You are right, actually. Buying all the sweatshop-made goods makes you support not only the end producer (the sweatshop labourer) but also the sweatshop who abuses the labourer to come up with the products. But then, there is really no way a sweatshop company ever really loses, especially if they support and are supported by a governing body – if people oppose it in one place, they close shop and then re-open in a different location, preferably one where the people are desperate to earn for themselves and the governing authorities are desperate to earn even more than what they already have. Even if the authorities of the companies that run sweatshops are put to jail, they can still operate their factories like nothing has happened. Lawyers and government officials in Third World countries like mine know that the best way to earn money is to drag a case till forever, and make it entirely to your (normally foreign and First World) sweatshop owner/operator-client’s favour in the long run. So you see, there is no real way a sweatshop owner or operator loses for the benefit of his/her workers. :S
My perspective is that until people take concrete protesting action and also make it known that they do not like sweatshop operators to treat their labourers unfairly, this cycle is never going to stop. It’s not enough that you don’t buy their products, because such loss isn’t easily felt by owners and operators. You have to TELL THEM that you’re not buying their products, and tell them WHY NOT. Sweatshop owners and operators are stubborn and only believe things that are backed by statistics and a genuine proof of losing face due to unethical practises; I’ve learned that they would be forced to act fairly and justly only if they are told to their faces that they are in the wrong. But even then they can choose to ignore statistics and ethics entirely.
As for the non-ethical view, well, yes, the quality sucks. But here in Asia we’re all in a rush for new, “modern” (meaning, Western) things and we’re only too willing to discard our beautiful but painful Asian pasts for that.

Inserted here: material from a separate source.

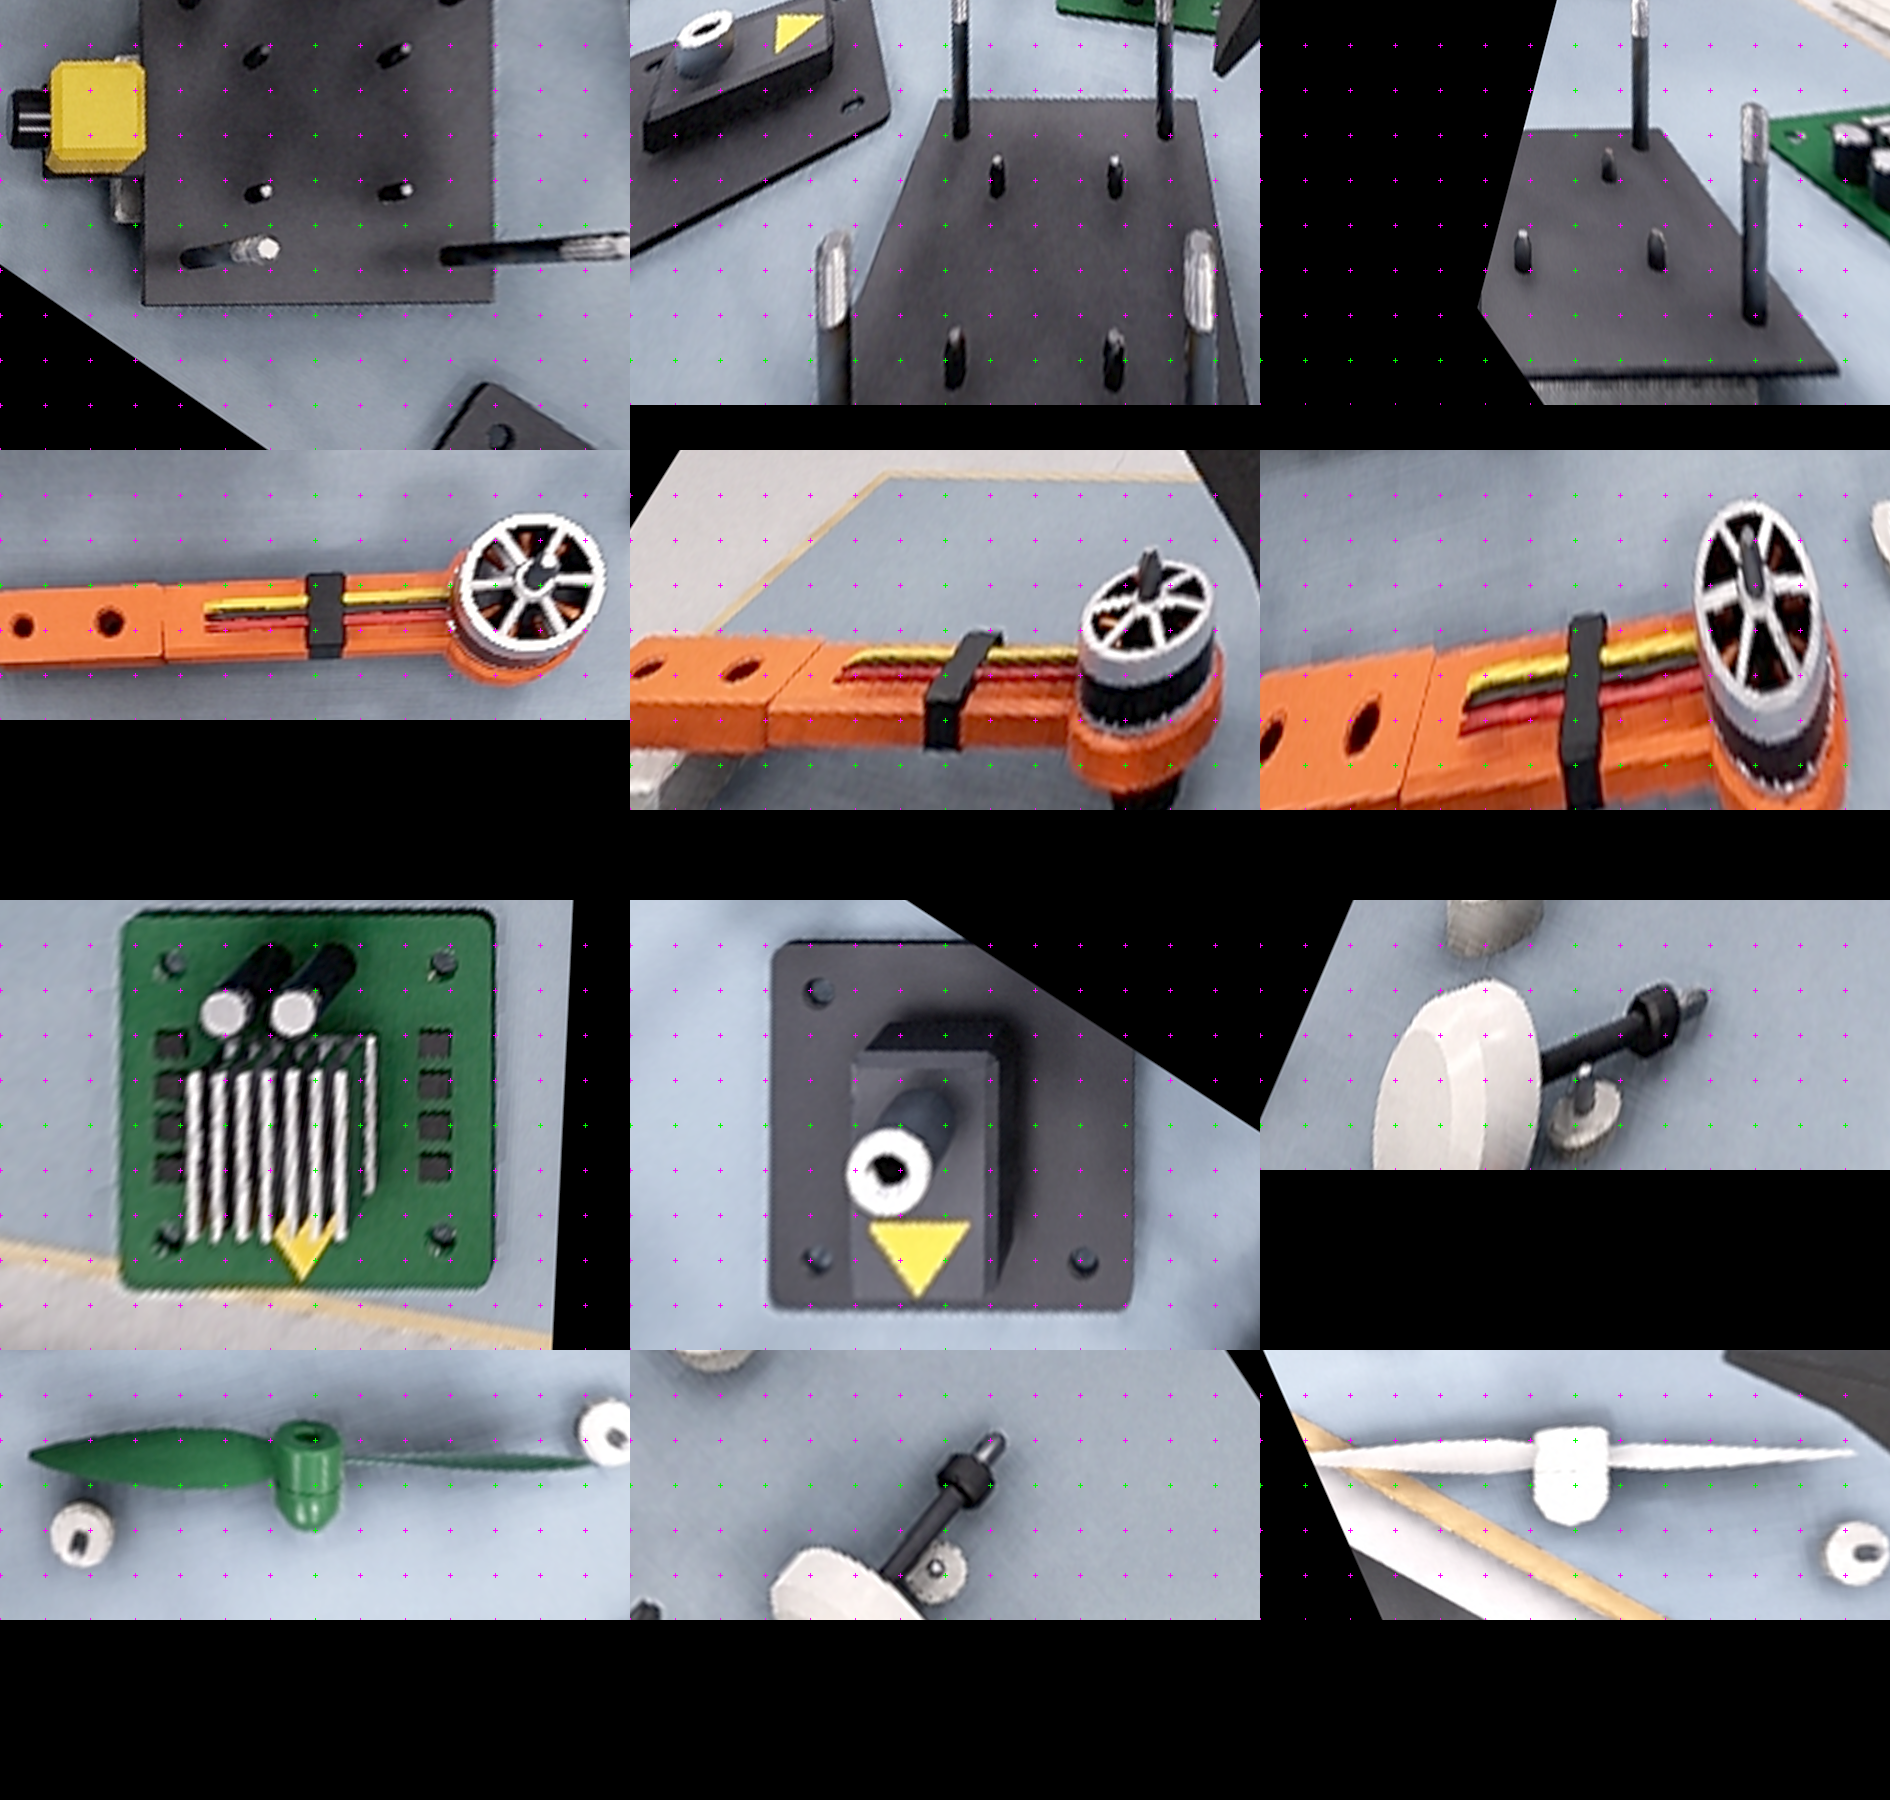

Oh if only more people in the West were like you Tricia. Unfair labour practise and wasteful use of resources are two of the reasons why, even if I have an American boyfriend and I am educated in the Western arts and sciences, I cannot quite find it inside myself to forgive Westerners (Europeans and Americans alike) for their their continued colonial and imperial grip on my country, among so many others in Asia. It doesn’t help that so many Westerners – some of them Filipinos born in the West – actually encourage these labour practises and this depressing perspective against one’s own culture.